With this it can be ensured that restarting of the speed regulator 8 does not produce an
extra torque shock in the motor 3. The control part 28 calculates the speed reference 18
from the initial value of the speed reference onwards with a certain jerk such that the
speed of the motor, and thereby of the elevator car, returns softly back to the phase of
even speed. After this the movement of the motor, and thereby of the elevator car,
continues under speed regulation at an even reduced speed. At the time t3 the voltage
reduction of the supplying network starts to disappear, in which case the intermediate
circuit voltage UDC starts to increase and the value of the voltage reference of the motor
bridge of the frequency converter starts to decrease. This is because the same output
voltage 9 of the frequency converter can now be achieved with a smaller value of the
voltage reference 12. At the time t5 the value of the voltage reference 1 of the motor
bridge of the frequency converter has decreased to sufficiently below the permitted
maximum value 10 of the voltage reference determined by the saw-tooth generator of
the modulator comparator, in which case the speed of the electric motor, and thereby of
the elevator car, can be increased back to the normal speed by increasing the value of
the speed reference 18.
Fig. 6 presents in more detail the operation of an electric drive 2 according to a second
embodiment of the invention when the output voltage of the frequency converter 4 is
limited when using the adjustment device 1 described above. In the embodiment of the
invention the adjustment device 1 also comprises a voltage regulator 7, by means of
which the output voltage 9 of the frequency converter is adjusted by adjusting the
voltage reference 12 of the motor bridge of the frequency converter as a response to the
measured intermediate circuit voltage UDC of the frequency converter as well as to the
voltage reference 13 of the voltage regulator. The voltage reference 13 of the voltage
regulator is obtained as the output of the current regulator 5. The measurement of the
intermediate circuit voltage UDC has an inversely proportional effect in the voltage
regulator 7 such that the voltage reference 12 of the motor bridge of the frequency
converter increases when the intermediate circuit voltage UDC decreases and decreases
when the intermediate circuit voltage UDC increases. In other words, the effect of the
voltage reduction of the supplying electricity network on the output voltage 9 of the
frequency converter can be compensated by means of the voltage regulator 7. In this
embodiment of the invention the control part 28 of the adjustment device 1 reads the
value of the voltage reference 12 of the motor bridge of the frequency converter 4 and
interrupts the operation of both the speed regulator 8 and the current regulator 5 at the
time ti, when the voltage reference 12 of the motor bridge reaches and goes on to
exceed the maximum value 10 according to the saw-tooth generator of the modulator
comparator.
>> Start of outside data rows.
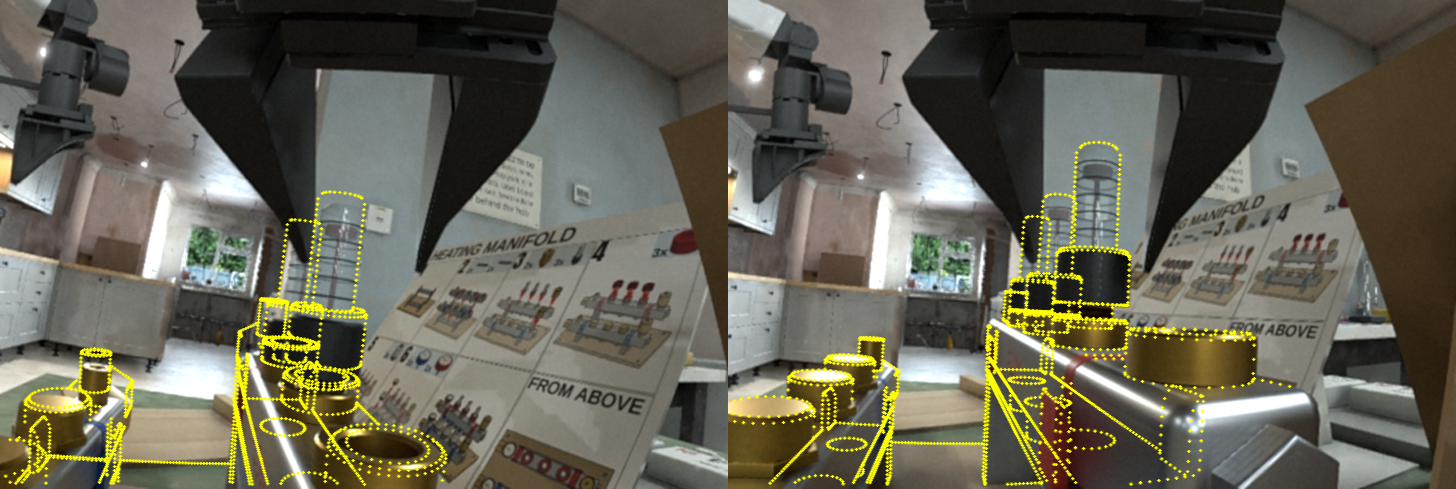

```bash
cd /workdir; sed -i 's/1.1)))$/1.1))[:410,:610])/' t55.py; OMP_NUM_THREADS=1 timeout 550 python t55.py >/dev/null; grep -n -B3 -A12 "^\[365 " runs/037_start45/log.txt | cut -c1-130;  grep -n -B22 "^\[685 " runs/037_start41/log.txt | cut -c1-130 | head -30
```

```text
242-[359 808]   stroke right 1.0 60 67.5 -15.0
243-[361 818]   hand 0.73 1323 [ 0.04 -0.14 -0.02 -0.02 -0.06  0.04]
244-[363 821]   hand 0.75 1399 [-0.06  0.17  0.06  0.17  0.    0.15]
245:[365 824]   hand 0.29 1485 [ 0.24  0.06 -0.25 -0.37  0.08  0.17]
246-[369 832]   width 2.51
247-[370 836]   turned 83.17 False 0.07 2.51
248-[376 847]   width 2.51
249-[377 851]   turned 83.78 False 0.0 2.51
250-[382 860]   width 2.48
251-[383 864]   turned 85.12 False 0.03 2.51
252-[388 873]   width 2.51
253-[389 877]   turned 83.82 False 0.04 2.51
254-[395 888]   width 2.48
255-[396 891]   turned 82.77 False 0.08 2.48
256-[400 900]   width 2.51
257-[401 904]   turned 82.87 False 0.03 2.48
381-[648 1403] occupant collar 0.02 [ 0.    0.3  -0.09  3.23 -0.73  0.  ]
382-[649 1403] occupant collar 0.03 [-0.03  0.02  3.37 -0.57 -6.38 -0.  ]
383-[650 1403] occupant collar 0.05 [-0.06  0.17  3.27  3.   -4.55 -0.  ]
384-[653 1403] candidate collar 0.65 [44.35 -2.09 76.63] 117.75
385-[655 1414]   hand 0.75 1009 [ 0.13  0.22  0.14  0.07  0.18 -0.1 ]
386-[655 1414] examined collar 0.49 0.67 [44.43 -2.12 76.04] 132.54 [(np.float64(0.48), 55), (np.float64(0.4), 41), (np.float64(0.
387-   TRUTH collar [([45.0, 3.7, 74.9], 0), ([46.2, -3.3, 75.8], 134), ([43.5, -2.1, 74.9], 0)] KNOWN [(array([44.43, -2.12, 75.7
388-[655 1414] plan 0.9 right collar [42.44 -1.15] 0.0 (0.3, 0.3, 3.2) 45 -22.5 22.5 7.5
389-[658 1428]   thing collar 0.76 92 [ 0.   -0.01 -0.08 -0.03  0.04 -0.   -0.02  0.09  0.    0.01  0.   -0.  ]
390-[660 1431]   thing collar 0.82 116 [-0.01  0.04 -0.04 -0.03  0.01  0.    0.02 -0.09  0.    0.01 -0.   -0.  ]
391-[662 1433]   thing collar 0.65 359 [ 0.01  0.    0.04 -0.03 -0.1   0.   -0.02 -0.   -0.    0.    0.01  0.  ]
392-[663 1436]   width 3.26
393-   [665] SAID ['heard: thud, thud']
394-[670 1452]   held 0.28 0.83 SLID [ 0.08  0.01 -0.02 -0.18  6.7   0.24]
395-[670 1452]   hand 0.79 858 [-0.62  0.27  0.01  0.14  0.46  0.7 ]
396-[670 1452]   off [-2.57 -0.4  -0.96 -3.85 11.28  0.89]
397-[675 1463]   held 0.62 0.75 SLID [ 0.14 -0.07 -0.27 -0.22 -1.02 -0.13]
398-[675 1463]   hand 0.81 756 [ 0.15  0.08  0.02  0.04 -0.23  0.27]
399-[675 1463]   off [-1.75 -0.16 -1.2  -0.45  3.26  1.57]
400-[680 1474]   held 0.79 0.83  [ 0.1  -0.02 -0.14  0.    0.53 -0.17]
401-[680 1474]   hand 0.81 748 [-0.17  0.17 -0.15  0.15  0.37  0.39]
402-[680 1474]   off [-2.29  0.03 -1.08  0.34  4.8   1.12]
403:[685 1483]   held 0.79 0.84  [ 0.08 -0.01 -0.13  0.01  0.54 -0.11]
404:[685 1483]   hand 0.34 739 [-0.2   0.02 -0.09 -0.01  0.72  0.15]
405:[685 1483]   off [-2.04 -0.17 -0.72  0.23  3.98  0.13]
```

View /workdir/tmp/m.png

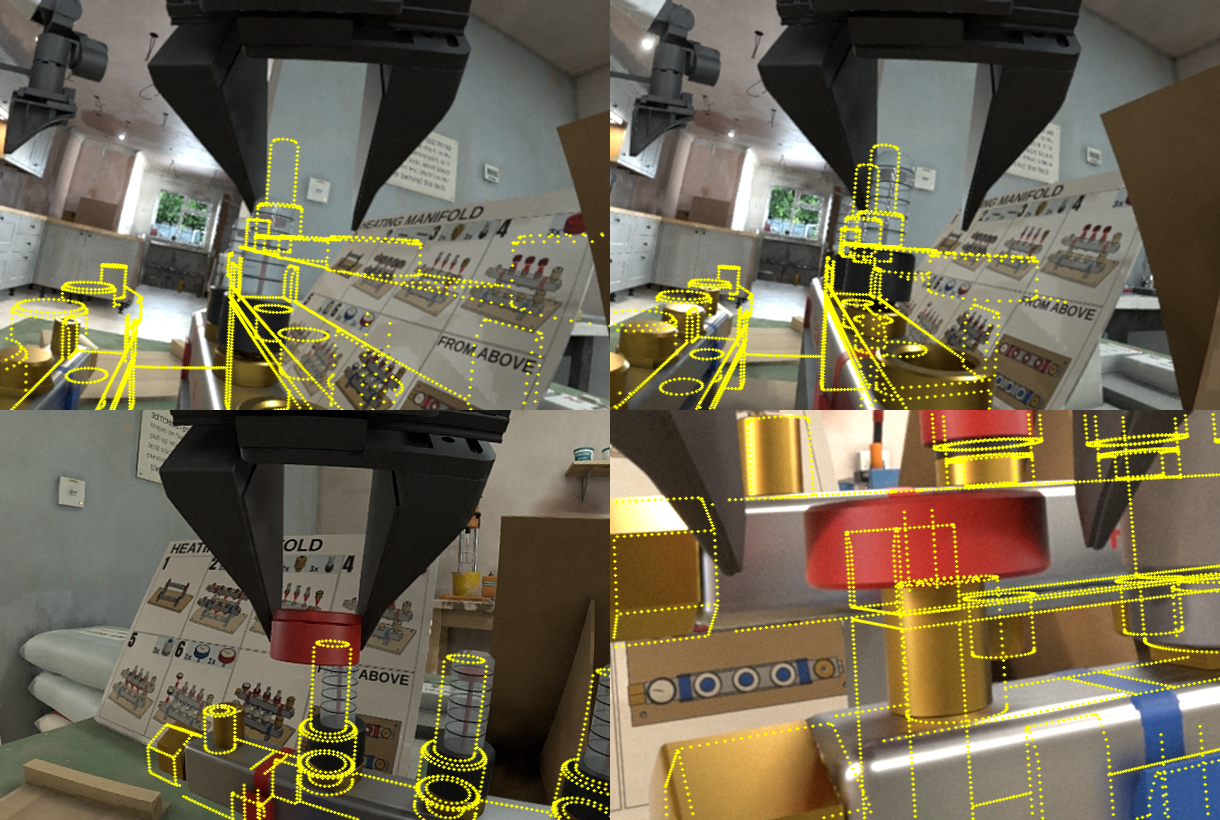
The operation of the voltage regulator 7 continues despite the interruption
of the operation of the speed regulator 8 and of the current regulator 5. In this case the
control part 28 sets for the voltage reference 13 of the voltage regulator 7 the value that
the voltage reference has at the moment of interruption of the operation of the speed
regulator 8 and of the current regulator 5. The value 13 of the voltage reference is kept
constant after interruption of the operation of the speed regulator 8 and of the current
regulator 5. In this case the run with the elevator continues without the speed regulator 8
and the current regulator 5 despite the restriction of the output voltage 9 of the
frequency converter 4. When the voltage reference 12 of the motor bridge in this case
reaches the aforementioned maximum value 10 of the saw-tooth generator of the
modulator comparator, the length |U| (horizontal dashed line) of the phasor of the
voltage reference of the motor bridge is limited to the maximum value of the saw-tooth
generator. In this case the stator current of the electric motor and at the same time the
torque produced by the electric motor start to decrease; when the torque decreases, the
speed 19 of the electric motor also starts to fall. When the speed of the electric motor
falls, the source voltage of the rotor and thereby the supply voltage required by the
electric motor also decreases, in which case the speed of the motor settles at the value
determined by the output voltage of the motor bridge. At the time t3 the voltage
reduction of the supplying network starts to disappear, in which case the intermediate
circuit voltage UDC starts to increase. At the time the voltage reference 12 of the
motor bridge again returns to below the maximum value 10 of the saw-tooth generator
of the modulator comparator. At the time t5 the difference between the voltage reference
12 of the motor bridge and the permitted maximum value 10 of the voltage reference
returns to be the magnitude of the required limit value 15, after which has occurred the
control part 28 of the adjustment device 1 continues the interrupted operation of the
speed regulator 8 and of the current regulator 5. After this the operation of the speed
regulator 8 and likewise the setting of the initial value of the speed reference 18 and the
calculation of the speed reference 18 continues as described above in connection with
the first embodiment.
Presented above is how the output voltage 9 of the frequency converter 4 in relation to
the permitted maximum value 10 of the output voltage is determined on the basis of the
voltage reference 12 of the motor bridge of the frequency converter; the determination
could, however, also be done e.g. by measuring the intermediate circuit voltage UDC of
the frequency converter and also the output voltage 9 of the frequency converter and by
further deducing when the output voltage 9 of the frequency converter reaches the
maximum value of the output voltage that is determined on the basis of the intermediate
circuit voltage UDCThe
invention is not only limited to be applied to the embodiments described above, but
instead many variations are possible within the scope of the inventive concept defined
by the claims below.
CLAIMS
1. Adjustment device (1) in connection with an electric drive (2) of an elevator,
which electric drive of an elevator comprises an electric motor (3);
and which electric drive of an elevator comprises a power supply apparatus (4) of an
electric motor for adjusting the supply voltage of an electric motor;
and which adjustment device comprises means (5, 6 7) for controlling a power supply
apparatus (4) of an electric motor;
and which adjustment device comprises a speed regulator (8) for adjusting the speed of
the electric motor;
characterized in that the adjustment device (1) is arranged to determine the output
voltage (9) of the power supply apparatus of the electric motor in relation to the
permitted maximum value of the output voltage, and in that the adjustment device (1) is
arranged to interrupt the operation of the speed regulator (8) but to continue the
operation of the power supply apparatus (4) of the electric motor when the output
voltage (9) of the power supply apparatus of the electric motor reaches the permitted
maximum value.
2. Adjustment device according to claim 1, characterized in that the adjustment
device (1) is arranged to continue the interrupted operation of the speed regulator (8)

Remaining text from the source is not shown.